Worse, his excitement as the investigators inch closer to his wife’s resting place suggests that the narrator has lost all sense of reason. His insanity is further supported by his belief that the second cat is “the Arch-Fiend” and has purposely led the narrator to his downfall. At no point in the story are the narrator’s actions motivated by logic and are instead ruled by his ever-worsening mental state. 

Effects of Alcoholism 

The narrator of “The Black Cat” quickly admits to being an alcoholic and notes how drastically his addiction changes his behavior. Though he claimed to have been “docile” and “tender” before he started drinking, even describing himself as especially affectionate toward Pluto, once the narrator falls victim to “the Fiend Intemperance,” he “experienced a radical alteration for the worse.” He blames alcohol as the reason he abuses his wife and mistreats Pluto.

One night, when the narrator is “much intoxicated,” he grabs the cat with “violence.” The cat retaliates with a mild bite. The narrator writes, “The fury of a demon instantly possessed me. I knew myself no longer.” He attributes his rage to his drunken state, describing his reaction as though he is completely out of control; he becomes someone else. In an alcohol-induced state of madness, the narrator “deliberately cut one of [Pluto’s] eyes from the socket.”

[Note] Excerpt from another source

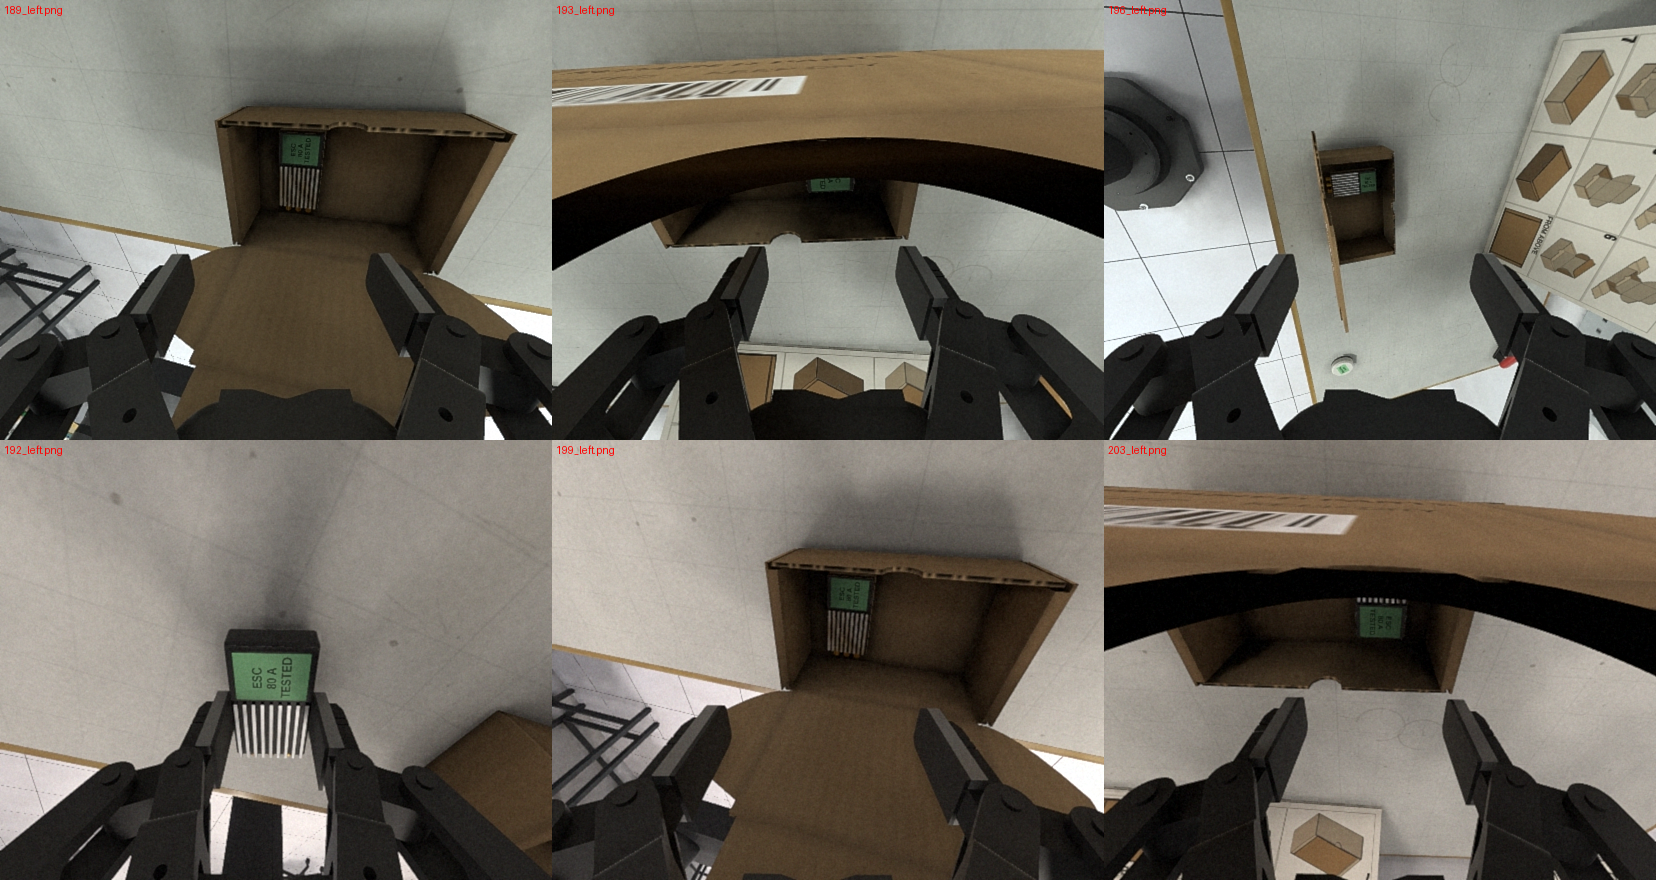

Later, the only thing the narrator can do to avoid his memories and forget his guilt is to drink more, to “drown in wine all memory of the deed[s].” When he finds the second black cat, it is, significantly, perched on “one of the immense hogsheads of gin, or of rum” outside “a den of more than infamy.” Poe here explicitly connects the narrator’s superstitions and fears of the cat—his idea that this is Pluto back to get revenge for his murder—to the narrator’s drinking.